It sounds that her poblem is the standard kip-cast connection problem all kids (well most i guess) go through. Once they snap the leg to the bar the kick/drop their legs down.

What your daughter needs to do is. Once her leg touch the bar she needs to drive them up towards the ceiling as she presses down on the bar (which from what you say, it sounds she has enough strength to do well). While doing this she must use her stomach muscle to try and hold her toes up. So that as she pulls over the bar and leans over she sees her toes or just glimpses them.
Most coaches tell the kids its like pulling up your pants. just upside down.

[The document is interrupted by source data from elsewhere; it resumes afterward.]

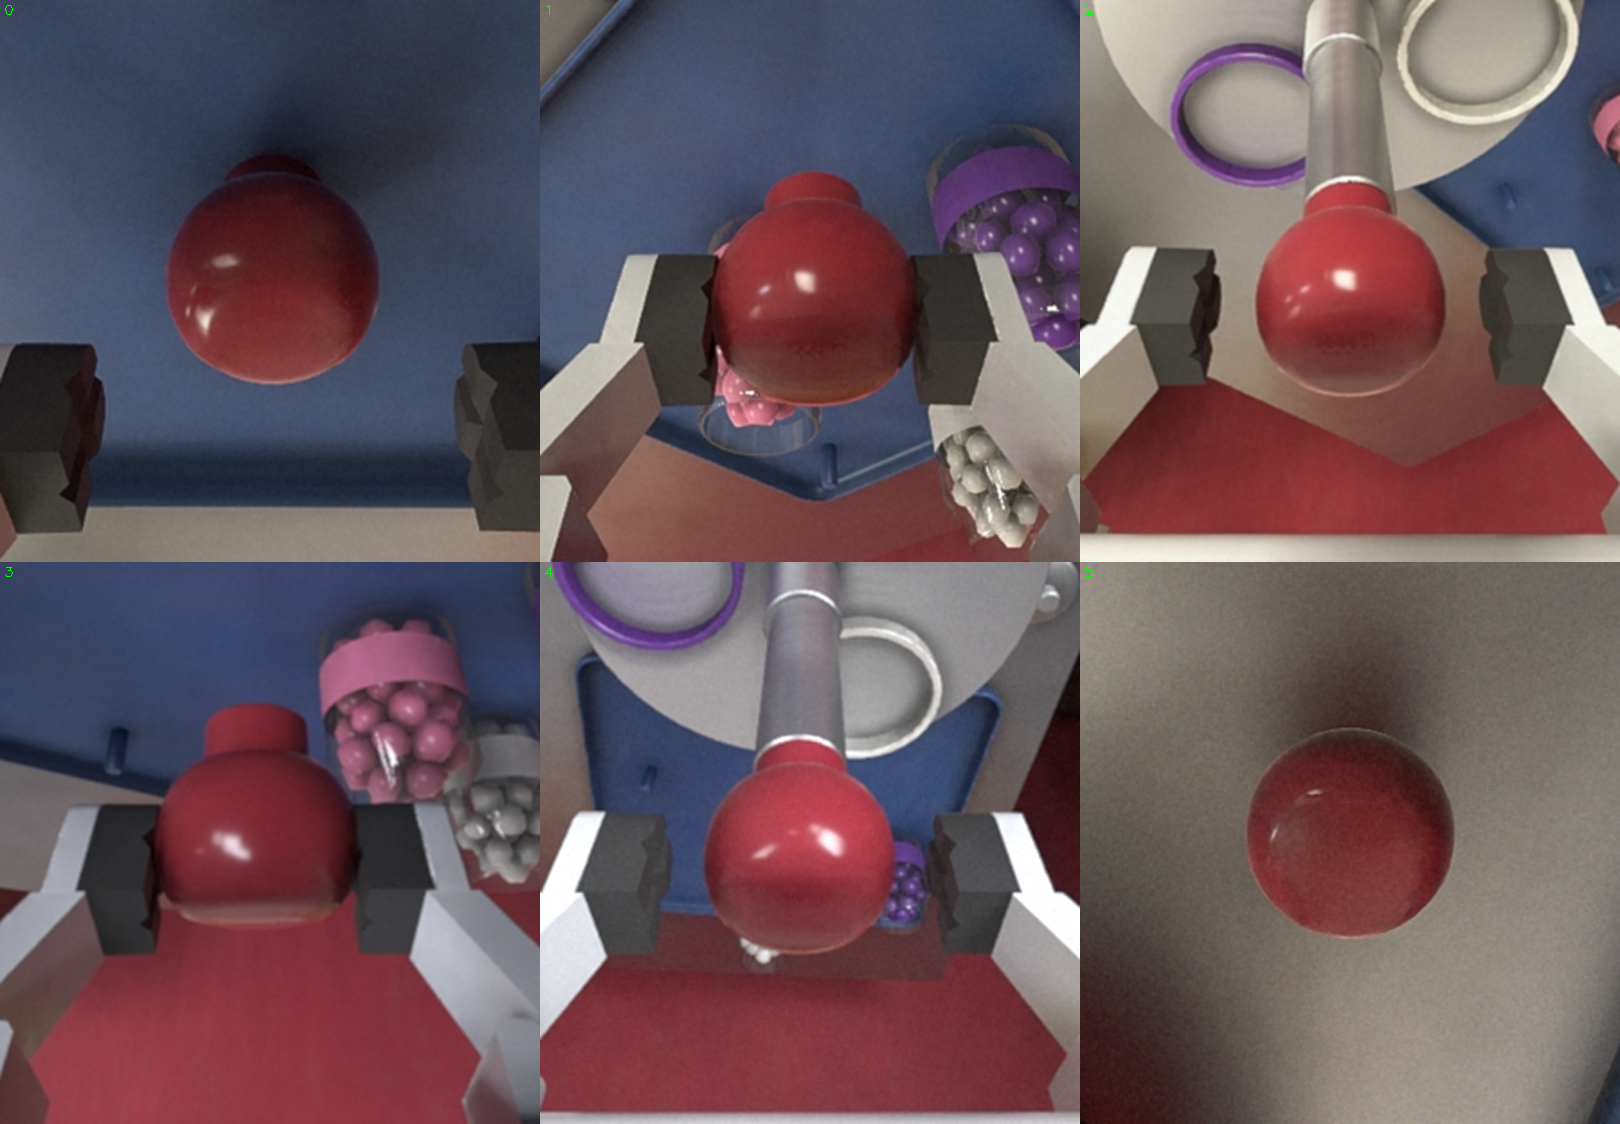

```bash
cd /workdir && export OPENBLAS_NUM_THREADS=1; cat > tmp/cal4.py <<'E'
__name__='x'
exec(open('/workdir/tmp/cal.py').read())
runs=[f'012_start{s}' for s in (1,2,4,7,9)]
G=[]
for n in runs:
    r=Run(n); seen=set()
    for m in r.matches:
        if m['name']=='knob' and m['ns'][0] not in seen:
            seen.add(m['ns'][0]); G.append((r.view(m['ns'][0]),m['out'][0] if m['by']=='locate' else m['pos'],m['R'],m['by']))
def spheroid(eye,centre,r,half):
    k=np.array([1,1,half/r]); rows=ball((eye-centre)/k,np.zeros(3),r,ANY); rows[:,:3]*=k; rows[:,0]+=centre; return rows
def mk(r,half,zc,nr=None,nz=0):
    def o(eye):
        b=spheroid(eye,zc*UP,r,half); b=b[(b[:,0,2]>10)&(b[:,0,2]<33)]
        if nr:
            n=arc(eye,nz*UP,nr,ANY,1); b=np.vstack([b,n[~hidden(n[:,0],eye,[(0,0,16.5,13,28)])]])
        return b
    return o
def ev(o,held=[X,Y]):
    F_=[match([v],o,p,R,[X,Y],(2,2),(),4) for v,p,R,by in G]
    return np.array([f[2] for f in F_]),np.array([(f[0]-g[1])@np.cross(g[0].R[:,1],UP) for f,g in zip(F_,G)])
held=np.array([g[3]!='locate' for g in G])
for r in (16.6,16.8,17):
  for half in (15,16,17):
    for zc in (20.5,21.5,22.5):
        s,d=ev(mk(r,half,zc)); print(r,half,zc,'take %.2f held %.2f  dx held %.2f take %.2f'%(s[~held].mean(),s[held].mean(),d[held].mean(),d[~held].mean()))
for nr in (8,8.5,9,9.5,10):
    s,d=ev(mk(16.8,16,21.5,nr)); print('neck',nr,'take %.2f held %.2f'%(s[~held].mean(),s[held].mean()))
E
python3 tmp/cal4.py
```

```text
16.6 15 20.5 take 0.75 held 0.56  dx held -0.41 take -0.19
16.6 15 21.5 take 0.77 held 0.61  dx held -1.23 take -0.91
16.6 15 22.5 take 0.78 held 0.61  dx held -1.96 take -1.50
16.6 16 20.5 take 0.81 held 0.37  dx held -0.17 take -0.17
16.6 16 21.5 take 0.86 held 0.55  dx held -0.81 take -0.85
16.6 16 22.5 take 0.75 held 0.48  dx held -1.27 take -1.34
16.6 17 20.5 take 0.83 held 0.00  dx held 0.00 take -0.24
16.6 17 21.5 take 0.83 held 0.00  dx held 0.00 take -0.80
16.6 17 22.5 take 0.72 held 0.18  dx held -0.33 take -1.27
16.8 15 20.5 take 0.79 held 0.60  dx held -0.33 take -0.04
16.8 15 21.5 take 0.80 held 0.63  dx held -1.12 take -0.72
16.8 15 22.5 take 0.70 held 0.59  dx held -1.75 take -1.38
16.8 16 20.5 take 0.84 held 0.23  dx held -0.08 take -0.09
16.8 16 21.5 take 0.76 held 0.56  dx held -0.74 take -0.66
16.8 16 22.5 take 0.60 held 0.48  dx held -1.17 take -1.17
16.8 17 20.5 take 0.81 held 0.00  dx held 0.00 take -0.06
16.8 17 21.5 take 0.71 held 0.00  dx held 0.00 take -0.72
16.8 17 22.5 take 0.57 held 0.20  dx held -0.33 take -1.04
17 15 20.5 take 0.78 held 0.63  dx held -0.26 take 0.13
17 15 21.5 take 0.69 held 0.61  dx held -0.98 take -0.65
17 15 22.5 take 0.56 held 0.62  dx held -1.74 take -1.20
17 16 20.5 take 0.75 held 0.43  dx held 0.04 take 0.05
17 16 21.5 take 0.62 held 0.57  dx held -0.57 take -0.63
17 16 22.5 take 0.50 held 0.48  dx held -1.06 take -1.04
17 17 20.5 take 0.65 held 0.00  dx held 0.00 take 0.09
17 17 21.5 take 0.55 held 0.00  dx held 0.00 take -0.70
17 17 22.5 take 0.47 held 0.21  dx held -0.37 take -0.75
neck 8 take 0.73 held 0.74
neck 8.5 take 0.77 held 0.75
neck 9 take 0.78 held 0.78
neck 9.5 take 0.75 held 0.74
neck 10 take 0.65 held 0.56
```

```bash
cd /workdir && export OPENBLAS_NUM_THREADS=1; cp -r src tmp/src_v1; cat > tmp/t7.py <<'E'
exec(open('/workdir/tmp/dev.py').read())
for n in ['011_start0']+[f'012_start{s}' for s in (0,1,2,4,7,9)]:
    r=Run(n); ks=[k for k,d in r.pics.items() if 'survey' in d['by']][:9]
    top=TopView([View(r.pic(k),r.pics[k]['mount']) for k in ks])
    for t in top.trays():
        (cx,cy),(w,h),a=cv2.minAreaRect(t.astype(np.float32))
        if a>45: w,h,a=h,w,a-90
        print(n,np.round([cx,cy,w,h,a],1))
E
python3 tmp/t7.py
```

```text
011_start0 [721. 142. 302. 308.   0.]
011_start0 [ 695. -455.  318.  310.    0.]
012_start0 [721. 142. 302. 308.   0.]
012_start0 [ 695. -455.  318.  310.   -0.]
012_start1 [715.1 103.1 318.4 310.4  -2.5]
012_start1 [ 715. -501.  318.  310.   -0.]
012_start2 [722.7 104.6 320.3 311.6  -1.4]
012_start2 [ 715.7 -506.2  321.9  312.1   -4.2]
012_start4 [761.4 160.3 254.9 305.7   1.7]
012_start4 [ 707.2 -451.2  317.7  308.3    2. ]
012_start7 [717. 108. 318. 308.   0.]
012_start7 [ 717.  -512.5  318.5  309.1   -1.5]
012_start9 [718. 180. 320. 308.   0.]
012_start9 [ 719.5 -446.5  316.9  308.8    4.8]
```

Have her practice the action, from laying down holding onto something like a broomstick, have her snap her legs to the bar, and then drive them up along the bar, at the same time she is pressing the bar down (hence the pulling of your pants action)..I would use the work press not pull. As she does she will try to rotate over so that she ends up sitting up in a pike with the bar into her hips leaning over it. This mimics the position she needs to finish the kip to cast out of it without a pause (well to cast well anyways). Its even better drill if she does it with weights on the ankles (but only for the drill not for the kip) and she is sitting on the ends of a low boxtop, or raised surface lets say about her knee height.
So that as she is turnining over her legs will be falling down beyond the ground level and she needs to work to keep the pike. If she lets the legs drop down towards the floor in order to stop herslef, then she is just doing what she already does, and its not going to help, but show her what is the wrong thing to do.
It be wise to put a soft mat so that she doesnt have to worry about hitting her heels on a hard surface.

She should do like 10 of these and then try it 5 times on a kip. And repeat. She needs to teach herself the patern.

Most of the time, coaches teach this connection by spotting the gymnast to finish in this piked position and then letting them cast. THis does work and it be good if her coach can spot her for at least 10-20 a session. Until she develops the coordination, strength, and patterning (motor).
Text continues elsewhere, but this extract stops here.